Sunday, July 21, 2013

Portrait of a Writer


Comrade Vusi’s blabbering worked on me, making me gulp my whiskey when I should have sipped. I ordered another double and squinted at him. It took an effort just to make sure he was one person and not two interchanging people playing tricks on me. I regretted calling him up when my afternoon was yet another couch-reclined, channel flipping, and wide-yawning drag. But what else could I have done? Mandisa, my girlfriend of two years, was nowhere to be reached, as often was the case on middle-of-the-month Fridays when my wallet was thin. Besides, Vusi always bought me whiskey.

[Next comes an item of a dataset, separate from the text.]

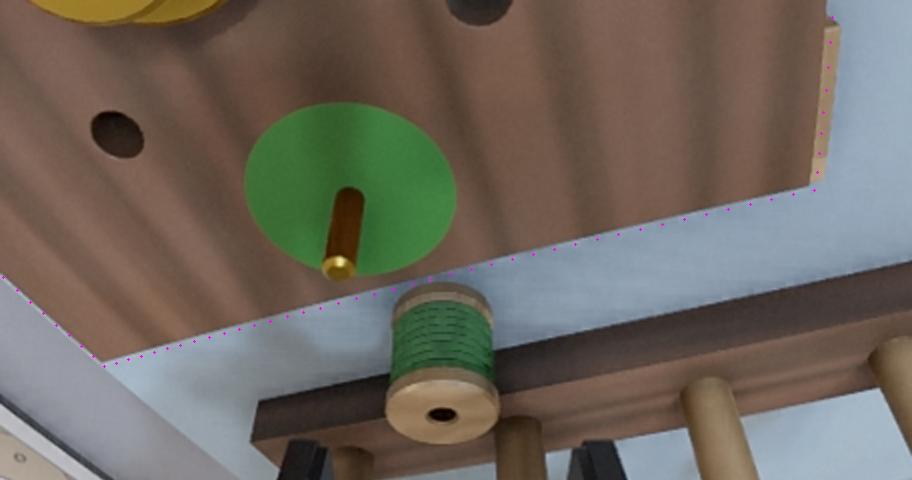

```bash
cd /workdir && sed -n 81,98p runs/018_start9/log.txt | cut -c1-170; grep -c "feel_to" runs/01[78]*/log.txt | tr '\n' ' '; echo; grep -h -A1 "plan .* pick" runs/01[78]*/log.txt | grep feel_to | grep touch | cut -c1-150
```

All I had to do was listen as he talked. And boy, Vusi could talk. It was worse now that his Regional Executive Committee, of which he was the Secretary, had just been disbanded by the so-called National Task Team to rebuild the ANC Youth League.

Uyabona comrade? How can they just disband us like that? Who do they think they are? Hai man, bam’borile, stru!” I could feel the hurt gleaming off his eyes. I had helped him in his campaigns, done the groundwork, gave comrades free whiskey, entertained them to numerous dawns, and even took some lengthy breaks from my stuttering writing. Yet Vusi now found himself without the fruits of all that labour, a rug pulled from his feet, his backside still unsure how to deal with the thunderous thud from the trappings of airy influence. I thought perhaps I should write about it on my blog – Vusi didn’t read it anyway – on the whole satire of Youth League politics, the rises and the falls and the lonesome lives after the falls. Those could shore up my blog stats.

Mchana, we will work around this, don’t worry,” I lamely offered. Vusi was of course not assuaged, and stared at me blankly as if I had made the understatement of the year on the gravity of his situation. He had the hopeless look of Brutus floored by Popeye’s vicious, spinach-powered punch. I struggled to find something cheerful to say, and was grateful when Lerato, his girlfriend, showed up from yet another visit to the Ladies. She looked at me in barely disguised interest, her eyes shining suggestively through those bluish and purplish and pinkish and yellowish lights at the Cubana in Menlyn. I looked away, feigning disinterest. I didn’t want trouble with Vusi, my old friend, who now sought solace from his girl. Professor’s Jezebel was now playing, perhaps appropriately.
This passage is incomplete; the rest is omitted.